What lousy timing — Jon Stewart exits as The Donald rises
ListenJon Stewart doesn’t have a job. Donald Trump is leading presidential polls.
People, don’t we have this … backwards?
Last Thursday night, popular culture and politics intertwined amazingly — as they will in America.
Trump took center stage, with full bombast, in the first big televised debate of the presidential season. And Stewart exited classily stage left, ending a 16-year run as the indispensable anchor of the nation’s indispensable faux news show.
Trump is famous partly for berating faux employees on reality TV, before dismissing them with a trademark bark: “You’re fired!”
Stewart, by contrast, spent almost the full hour of his farewell show graciously deflecting the spotlight from himself onto the Daily’s Show’s backstage staff and its supporting cast of “senior correspondents.”
Trump and other candidates in the debate had some good moments — if by that you mean delivering prepared one-liners that exposed another candidate’s hypocrisy or lack of vision.

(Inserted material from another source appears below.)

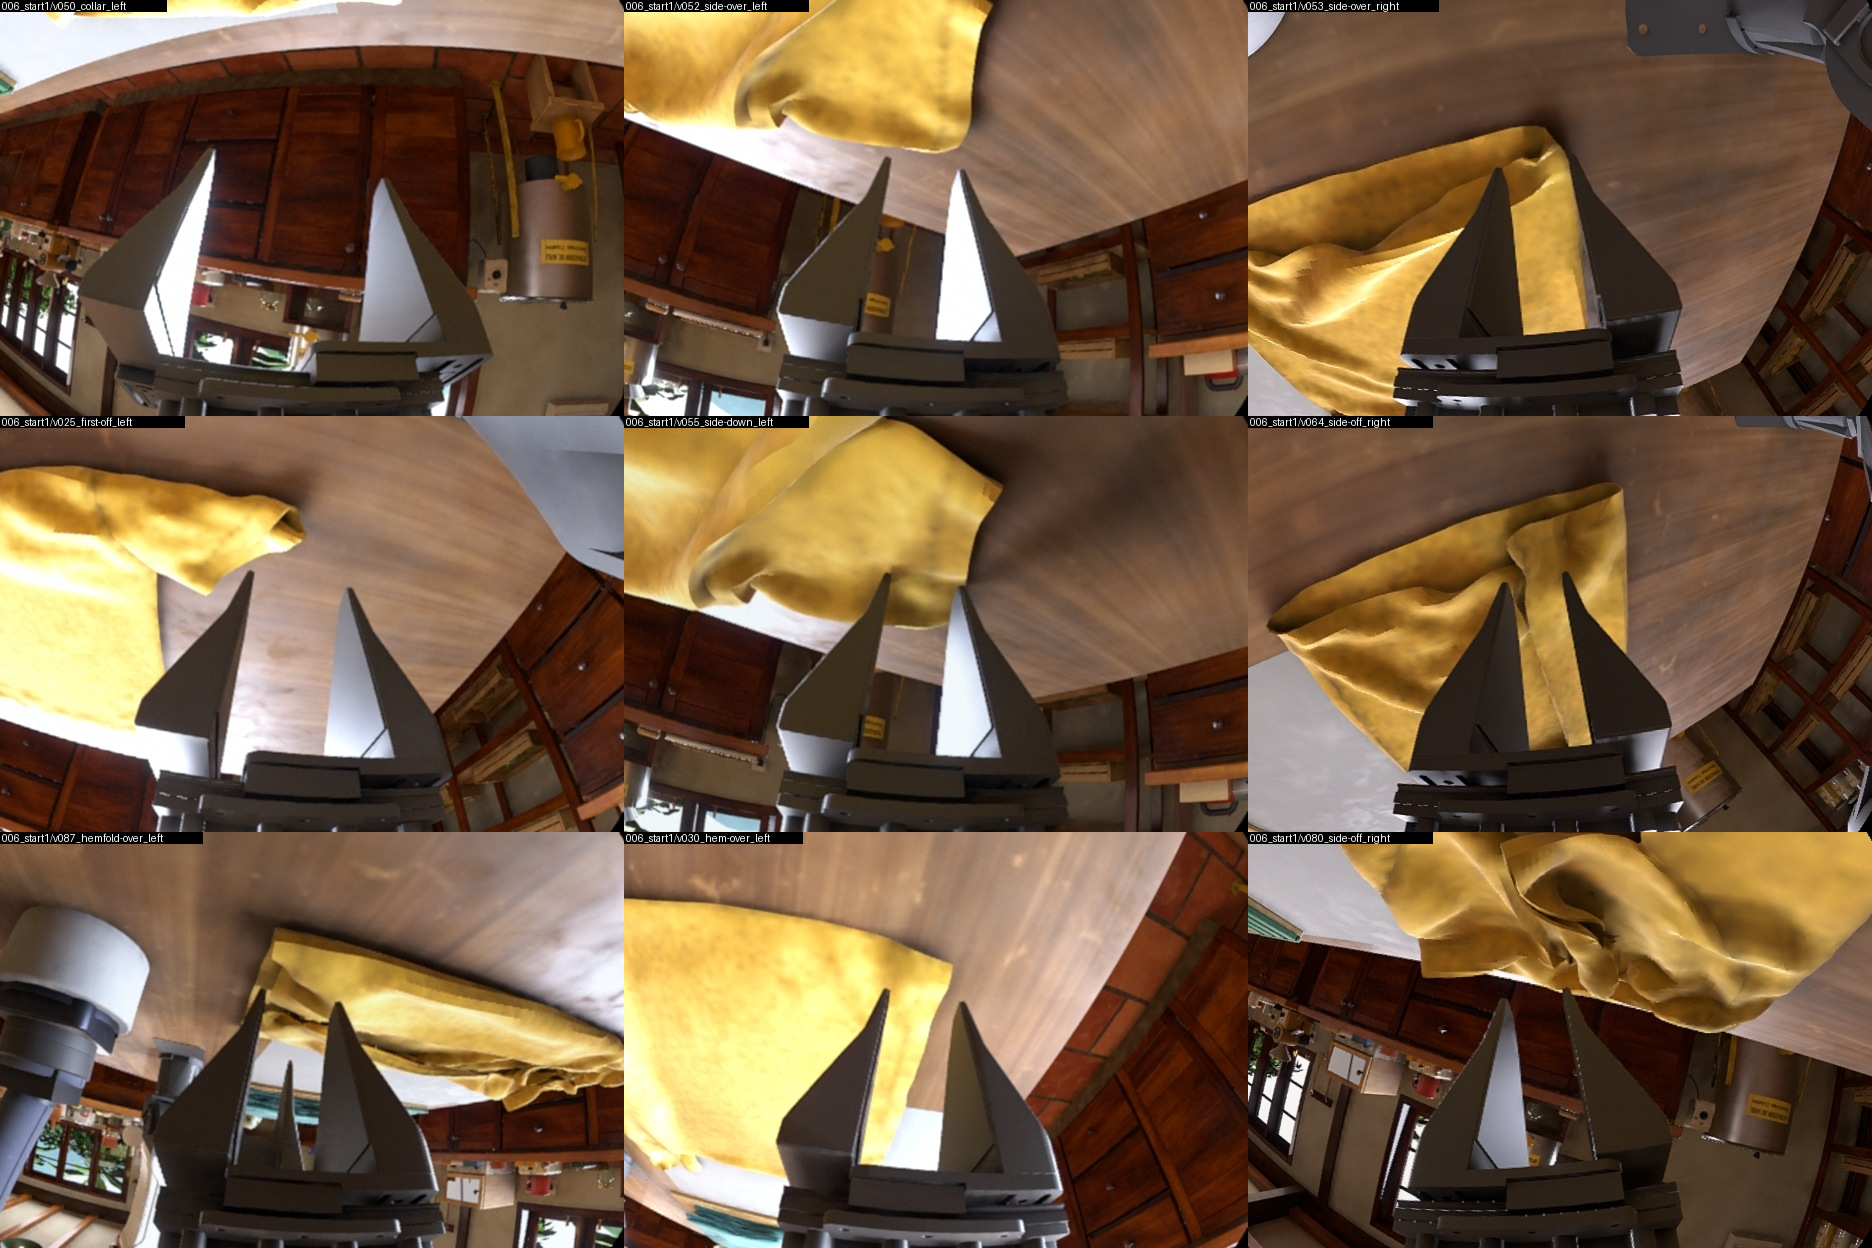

In other words, the candidates managed to do one time, with huge staff support, what Stewart has done for 30 minutes, 180 times a year, for 16 years. In another delicious coincidence, the debate was on Fox News, the cable propaganda machine with which Stewart has dueled doggedly for more than a decade.
On Thursday, when the last chord from the Boss and the E Street Band rang out in The Daily Show‘s New York studio, I had to pause a second to name the emotion I felt.
It was … sadness.
Stewart left the gig you want people who have enriched your lives to leave — a moment too soon, not years too late, with generosity and spirit, not egomania and score-settling. But he leaves a void that we’ll feel; I do believe the word for the way he fought back against the rising tide of toxic B.S. in our political discourse is “heroic.”
A final comment: Stewart et al. sometimes did annoy me, with those smugly mocking field interviews of foolish people, and particularly with how naive his critiques of journalism could be. God knows practitioners of my craft need frequent kicks in the pants, which Stewart regularly and usefully delivered.
But sometimes he seemed confused about how and where watchdog journalism gets done i.e. not in the White House press room. It’s not really, true, you know, that if only White House reporters asked better news conference questions, presidents would break down like witnesses in the last scene of Law and Order and sob, “It’s true. I lied and people died.”
No, the reporting that ends up holding power accountable gets done quietly and often quite tediously and laboriously, far away from the lights and cameras.
But every time I thought to write that commentary, something stayed my fingers over the keyboard. It was my overriding respect for the guy’s guts, integrity and comic genius.
So I’m glad these are probably the last words I’ll write about Jon Stewart: Farewell and thank you. You did good, and you did right by the republic.